Yes, Land Registry fees should be itemised as a disbursement in any fixed-fee conveyancing quote. Always check that the quote includes both the solicitor's legal fee and all disbursements including Land Registry, searches and SDLT. If a quote only shows the legal fee it may look cheaper but the total could be much higher once disbursements are added.
Registration at HM Land Registry records your legal ownership of the property on the official public register. It provides proof of title, protects your ownership against third-party claims, and is required by mortgage lenders. Without registration, your legal title is not fully protected. Since 1990, registration has been compulsory on sale throughout England and Wales.
Yes, but the fee for registering a new mortgage (charge) is much lower than for a transfer. It uses Scale 2 fees and is based on the amount of the mortgage advance rather than the property value. Your solicitor will confirm the exact fee when they provide your remortgage quotation. You do not pay SDLT on a remortgage.

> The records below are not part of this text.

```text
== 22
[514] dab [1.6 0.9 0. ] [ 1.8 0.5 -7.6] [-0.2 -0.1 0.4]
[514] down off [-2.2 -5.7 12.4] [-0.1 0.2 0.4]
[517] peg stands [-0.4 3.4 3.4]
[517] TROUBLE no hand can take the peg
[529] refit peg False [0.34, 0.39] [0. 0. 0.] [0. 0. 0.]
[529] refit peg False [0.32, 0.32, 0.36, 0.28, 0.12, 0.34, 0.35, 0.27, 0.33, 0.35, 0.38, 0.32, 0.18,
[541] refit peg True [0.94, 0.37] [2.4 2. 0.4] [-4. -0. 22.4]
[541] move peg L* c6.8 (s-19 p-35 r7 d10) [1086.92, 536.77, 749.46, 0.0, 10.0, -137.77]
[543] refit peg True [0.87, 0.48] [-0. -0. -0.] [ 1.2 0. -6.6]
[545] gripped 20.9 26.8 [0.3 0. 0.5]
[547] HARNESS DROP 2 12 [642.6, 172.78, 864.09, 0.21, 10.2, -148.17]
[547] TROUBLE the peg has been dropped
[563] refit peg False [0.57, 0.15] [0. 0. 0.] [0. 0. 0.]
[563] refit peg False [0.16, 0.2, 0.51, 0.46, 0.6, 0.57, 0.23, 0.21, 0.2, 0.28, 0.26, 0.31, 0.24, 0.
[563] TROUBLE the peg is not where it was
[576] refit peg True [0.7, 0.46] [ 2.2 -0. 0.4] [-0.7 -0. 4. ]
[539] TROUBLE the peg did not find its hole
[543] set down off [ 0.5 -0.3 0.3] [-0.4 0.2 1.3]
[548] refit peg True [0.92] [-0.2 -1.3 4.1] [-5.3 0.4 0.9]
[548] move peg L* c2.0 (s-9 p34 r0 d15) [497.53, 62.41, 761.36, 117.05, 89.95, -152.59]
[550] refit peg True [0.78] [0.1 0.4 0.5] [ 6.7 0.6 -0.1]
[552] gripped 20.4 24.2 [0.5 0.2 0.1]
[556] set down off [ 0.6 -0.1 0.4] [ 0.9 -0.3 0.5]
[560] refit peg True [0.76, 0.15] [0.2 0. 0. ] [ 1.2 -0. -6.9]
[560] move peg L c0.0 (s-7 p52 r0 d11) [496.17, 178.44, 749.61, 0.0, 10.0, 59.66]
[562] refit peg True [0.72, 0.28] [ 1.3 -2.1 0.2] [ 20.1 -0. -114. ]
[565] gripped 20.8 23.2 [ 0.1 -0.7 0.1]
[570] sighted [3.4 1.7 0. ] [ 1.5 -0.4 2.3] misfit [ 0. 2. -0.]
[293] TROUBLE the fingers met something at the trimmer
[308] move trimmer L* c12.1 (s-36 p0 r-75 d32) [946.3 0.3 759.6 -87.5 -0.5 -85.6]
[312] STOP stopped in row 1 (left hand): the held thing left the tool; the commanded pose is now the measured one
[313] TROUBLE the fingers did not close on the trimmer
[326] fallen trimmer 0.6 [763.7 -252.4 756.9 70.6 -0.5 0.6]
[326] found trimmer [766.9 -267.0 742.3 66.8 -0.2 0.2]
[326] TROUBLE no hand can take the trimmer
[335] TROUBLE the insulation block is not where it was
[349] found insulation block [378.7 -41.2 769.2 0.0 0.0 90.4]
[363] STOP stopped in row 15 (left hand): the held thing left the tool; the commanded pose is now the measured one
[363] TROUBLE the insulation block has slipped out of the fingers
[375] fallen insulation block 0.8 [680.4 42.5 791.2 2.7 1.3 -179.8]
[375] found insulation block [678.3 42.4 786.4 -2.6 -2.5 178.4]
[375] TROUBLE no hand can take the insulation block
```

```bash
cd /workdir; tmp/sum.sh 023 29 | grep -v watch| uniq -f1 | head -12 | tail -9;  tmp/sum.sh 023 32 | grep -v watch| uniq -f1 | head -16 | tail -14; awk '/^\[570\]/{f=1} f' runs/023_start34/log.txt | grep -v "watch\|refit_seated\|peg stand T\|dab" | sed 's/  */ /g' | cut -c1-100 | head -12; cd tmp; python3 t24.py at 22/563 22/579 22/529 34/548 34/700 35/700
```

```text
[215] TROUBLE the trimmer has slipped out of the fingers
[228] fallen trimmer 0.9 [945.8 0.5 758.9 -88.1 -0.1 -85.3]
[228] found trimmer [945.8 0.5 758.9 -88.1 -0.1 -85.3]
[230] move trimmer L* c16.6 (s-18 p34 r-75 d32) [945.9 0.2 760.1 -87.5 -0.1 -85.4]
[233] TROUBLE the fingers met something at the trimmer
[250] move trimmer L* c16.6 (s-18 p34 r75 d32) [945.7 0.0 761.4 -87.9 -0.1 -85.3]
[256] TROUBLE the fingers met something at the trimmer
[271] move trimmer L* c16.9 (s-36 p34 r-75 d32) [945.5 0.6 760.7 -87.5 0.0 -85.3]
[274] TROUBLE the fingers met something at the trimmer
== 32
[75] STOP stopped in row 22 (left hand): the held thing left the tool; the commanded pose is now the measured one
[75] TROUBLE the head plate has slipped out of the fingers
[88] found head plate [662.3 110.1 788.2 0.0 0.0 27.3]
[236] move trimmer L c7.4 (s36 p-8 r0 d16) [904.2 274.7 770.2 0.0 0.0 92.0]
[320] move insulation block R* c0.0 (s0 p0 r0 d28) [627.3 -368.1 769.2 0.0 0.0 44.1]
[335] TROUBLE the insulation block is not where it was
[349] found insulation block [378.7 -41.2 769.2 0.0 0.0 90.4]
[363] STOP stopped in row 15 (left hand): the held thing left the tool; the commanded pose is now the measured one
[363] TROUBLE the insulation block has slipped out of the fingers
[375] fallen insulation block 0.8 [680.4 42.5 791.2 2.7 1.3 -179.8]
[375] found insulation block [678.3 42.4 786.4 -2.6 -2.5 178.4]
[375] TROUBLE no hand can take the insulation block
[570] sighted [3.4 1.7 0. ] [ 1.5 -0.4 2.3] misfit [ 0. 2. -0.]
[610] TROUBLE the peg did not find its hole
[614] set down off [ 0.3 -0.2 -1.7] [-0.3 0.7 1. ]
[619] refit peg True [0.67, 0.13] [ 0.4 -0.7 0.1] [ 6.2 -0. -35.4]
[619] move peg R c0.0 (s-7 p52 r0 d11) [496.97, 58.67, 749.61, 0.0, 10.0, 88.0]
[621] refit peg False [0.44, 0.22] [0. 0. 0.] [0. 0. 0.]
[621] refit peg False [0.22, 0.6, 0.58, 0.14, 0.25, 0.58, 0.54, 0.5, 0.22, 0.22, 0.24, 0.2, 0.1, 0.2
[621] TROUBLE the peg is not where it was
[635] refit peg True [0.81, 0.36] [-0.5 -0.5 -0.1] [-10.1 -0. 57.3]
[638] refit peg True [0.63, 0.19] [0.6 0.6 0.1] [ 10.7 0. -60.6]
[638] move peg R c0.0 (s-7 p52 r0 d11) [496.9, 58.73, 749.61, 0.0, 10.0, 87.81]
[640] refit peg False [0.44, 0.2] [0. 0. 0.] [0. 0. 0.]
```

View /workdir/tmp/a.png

Registration times vary considerably. Online applications for straightforward transactions can complete in a few weeks, but complex cases or backlogs at HM Land Registry can mean several months. Your solicitor will apply for a priority period (via an OS1 search) to protect your title in the interim. You are legally the owner from the date of completion — registration simply records this.
Technically yes — HM Land Registry allows individuals to submit their own applications using AP1 or FR1 forms. However, this is complex and any errors can cause significant legal problems including rejection of the application or loss of priority. Most mortgage lenders require a qualified solicitor or licensed conveyancer to act on their behalf, making self-registration impractical for mortgaged purchases.